Необычайность этого явления не могла не поразить комиссара: казалось, красные кавалеристы были тут зваными гостями. Даже «девки созревшие и бабы вдовые», как сказал Тихон в свойственной ему манере изъясняться, готовы были «зазывать конников до своих хат», и те, сойдясь для ласк, наверняка начинали выказывать стремление к гражданской оседлости.
Дорога, ведущая к штабу полка, была порядочно вытоптана.
Что он им скажет? Явится в штаб, и, опираясь на данные разведки, толкнет всех на откровенно тяжкое предприятие, на чистые, можно сказать, похороны? Ведь ясное же дело, что поляк в западню заманивает.
И тут вдруг очень к месту пришелся совет отца, присказка, которую Хаим Тевель Веньяминович вспоминал довольно часто в сложные моменты жизни и советовал не забывать и ему, Ефиму, потому что уж чего-чего, а сложностей в жизни будет хватать: «Главное, сынок, – говорил отец Хаим Тевель, – чтобы ты всегда помнил, как пахнет хрен на пасхальном сейдере до того, как подадут рыбу-фиш».
Странно, раньше он никогда не задумывался, почему именно запах хрена следует помнить, почему не луковицы или той же картошки, смоченной в соленой воде?
Ефимыч вспомнил, как драл всегда ноздри пасхальный хрен, вспомнил его вкус и наказал себе особо не беспокоиться: Кондратенко уже небось все Верховому рассказал, обо всем доложил в деталях. И решение неожиданно атаковать противника или оставаться здесь, пока не поступит полку из штаба дивизии приказ выступать, прикрывая стрелковые части, наверняка уже без него приняли.
Штаб полка располагался в небольшой одноэтажной пристройке, называвшейся Западной. По-видимому, где-то и Восточная стояла. Если ее не разрушили, конечно.
Ординарцы эскадронных окружили автомобиль наштадива, отбитый еще у Деникина.
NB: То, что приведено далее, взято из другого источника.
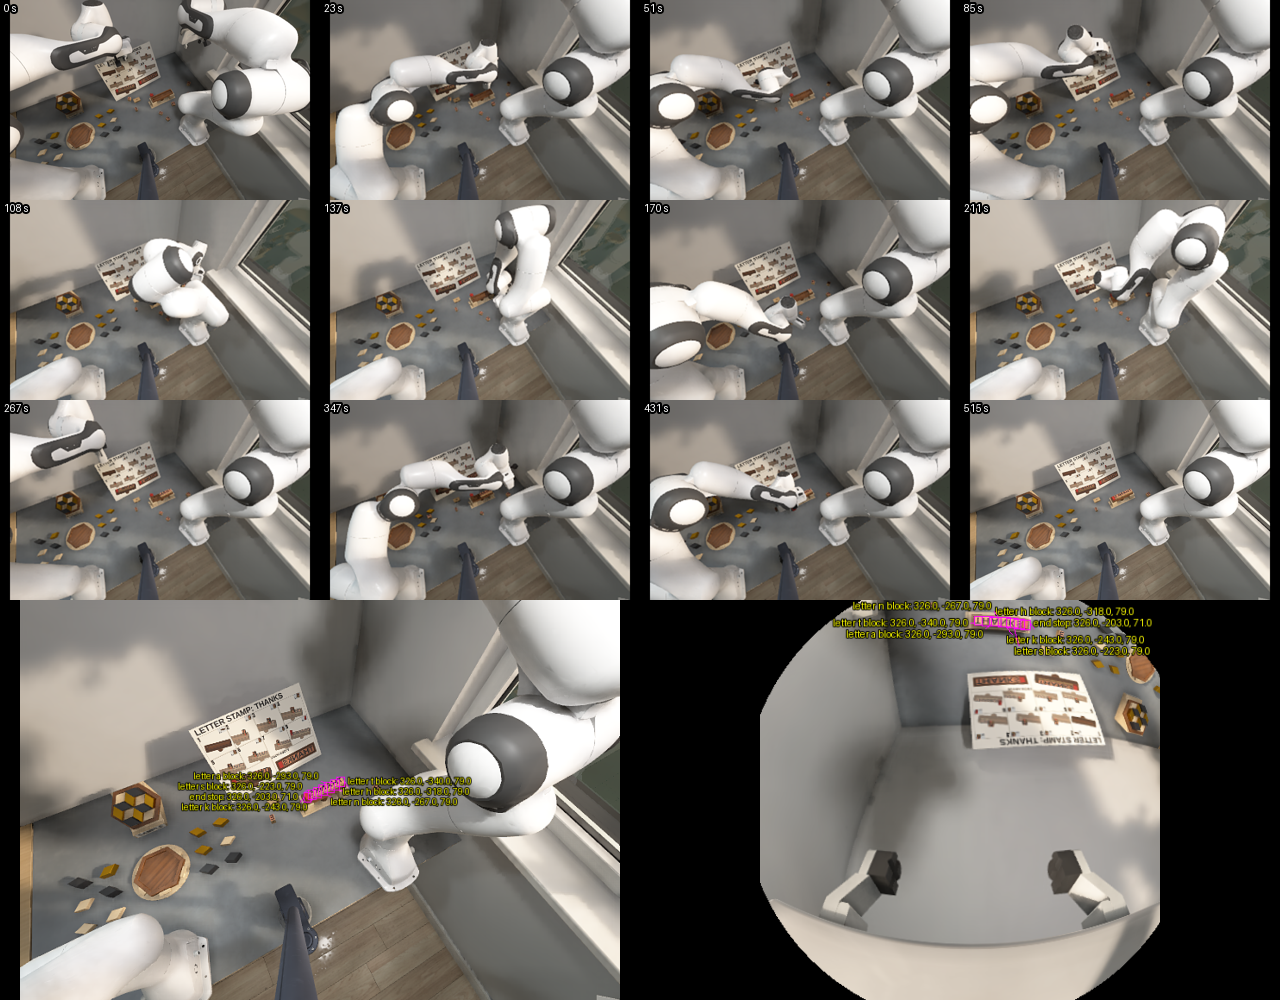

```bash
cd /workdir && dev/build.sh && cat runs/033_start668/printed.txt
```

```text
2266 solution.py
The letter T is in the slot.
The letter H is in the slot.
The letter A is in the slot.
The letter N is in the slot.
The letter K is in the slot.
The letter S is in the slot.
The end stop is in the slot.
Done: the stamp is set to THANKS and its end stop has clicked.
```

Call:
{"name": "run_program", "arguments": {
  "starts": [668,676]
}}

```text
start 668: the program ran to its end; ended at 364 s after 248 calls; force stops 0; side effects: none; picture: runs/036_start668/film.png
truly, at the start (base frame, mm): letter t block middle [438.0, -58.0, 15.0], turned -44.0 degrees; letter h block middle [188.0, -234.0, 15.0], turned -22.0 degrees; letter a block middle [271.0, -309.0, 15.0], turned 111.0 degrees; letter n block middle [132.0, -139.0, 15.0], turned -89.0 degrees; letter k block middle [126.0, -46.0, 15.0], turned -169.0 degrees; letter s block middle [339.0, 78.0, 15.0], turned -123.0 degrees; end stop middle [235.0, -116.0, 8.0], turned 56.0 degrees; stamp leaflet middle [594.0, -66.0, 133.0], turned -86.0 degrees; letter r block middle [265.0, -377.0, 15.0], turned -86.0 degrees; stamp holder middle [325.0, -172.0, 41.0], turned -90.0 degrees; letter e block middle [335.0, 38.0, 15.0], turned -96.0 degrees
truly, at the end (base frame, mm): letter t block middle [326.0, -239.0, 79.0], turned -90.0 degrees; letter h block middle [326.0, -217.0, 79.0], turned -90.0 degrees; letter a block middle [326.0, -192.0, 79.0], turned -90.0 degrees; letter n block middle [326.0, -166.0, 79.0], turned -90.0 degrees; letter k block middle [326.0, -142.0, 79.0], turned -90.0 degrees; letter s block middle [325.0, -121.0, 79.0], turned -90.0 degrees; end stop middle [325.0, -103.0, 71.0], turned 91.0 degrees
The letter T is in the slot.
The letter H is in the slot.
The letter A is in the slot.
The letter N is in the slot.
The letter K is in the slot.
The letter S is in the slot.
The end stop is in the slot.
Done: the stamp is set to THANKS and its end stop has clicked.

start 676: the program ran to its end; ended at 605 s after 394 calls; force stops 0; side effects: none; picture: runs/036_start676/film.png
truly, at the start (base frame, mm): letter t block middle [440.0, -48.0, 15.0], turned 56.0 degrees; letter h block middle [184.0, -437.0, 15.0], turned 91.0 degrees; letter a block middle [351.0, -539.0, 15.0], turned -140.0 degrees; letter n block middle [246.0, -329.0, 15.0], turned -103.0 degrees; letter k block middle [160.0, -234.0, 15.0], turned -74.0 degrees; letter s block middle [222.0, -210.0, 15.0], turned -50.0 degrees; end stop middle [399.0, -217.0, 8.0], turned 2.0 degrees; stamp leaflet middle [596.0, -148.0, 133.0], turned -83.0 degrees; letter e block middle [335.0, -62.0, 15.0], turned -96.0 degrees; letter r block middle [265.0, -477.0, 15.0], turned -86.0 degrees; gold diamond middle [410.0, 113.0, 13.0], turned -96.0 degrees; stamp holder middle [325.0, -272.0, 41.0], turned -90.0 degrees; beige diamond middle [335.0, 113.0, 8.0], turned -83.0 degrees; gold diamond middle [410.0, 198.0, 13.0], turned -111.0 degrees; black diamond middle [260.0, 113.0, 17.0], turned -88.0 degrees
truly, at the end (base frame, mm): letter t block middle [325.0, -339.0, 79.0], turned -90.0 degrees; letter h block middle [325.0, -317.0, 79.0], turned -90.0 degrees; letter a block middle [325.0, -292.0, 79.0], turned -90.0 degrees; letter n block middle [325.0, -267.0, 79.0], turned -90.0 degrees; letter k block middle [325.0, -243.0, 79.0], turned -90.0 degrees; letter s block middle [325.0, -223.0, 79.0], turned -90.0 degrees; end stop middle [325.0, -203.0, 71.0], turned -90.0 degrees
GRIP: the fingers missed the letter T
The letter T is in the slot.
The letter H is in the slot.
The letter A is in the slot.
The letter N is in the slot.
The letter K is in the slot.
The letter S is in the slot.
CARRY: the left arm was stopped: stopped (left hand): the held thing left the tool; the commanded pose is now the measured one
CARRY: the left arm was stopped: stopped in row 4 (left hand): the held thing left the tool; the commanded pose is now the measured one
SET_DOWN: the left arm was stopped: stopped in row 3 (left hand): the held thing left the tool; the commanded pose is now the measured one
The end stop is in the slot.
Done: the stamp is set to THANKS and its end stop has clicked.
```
Со словами «подь сюды», «а как будет ейное имя?», они важно ходили вокруг видавшего виды «Ауди», оценивая его неживую красоту и испытанную на дорогах войны заморскую прочность.
Не менее важный шофер наштадива, взятый ординарцами в почетный круг, изо всех сил старался не обращать на них никакого внимания. Как художник, отходя на необходимую дистанцию, вглядывается в свое творение, так и он, отойдя на несколько шагов, вглядывался в лак германского авто и, если находил что-то мешавшее идеальному сверканию его поверхностей, немедленно смахивал мягкой тряпкой, после чего отступал вновь и снова вглядывался.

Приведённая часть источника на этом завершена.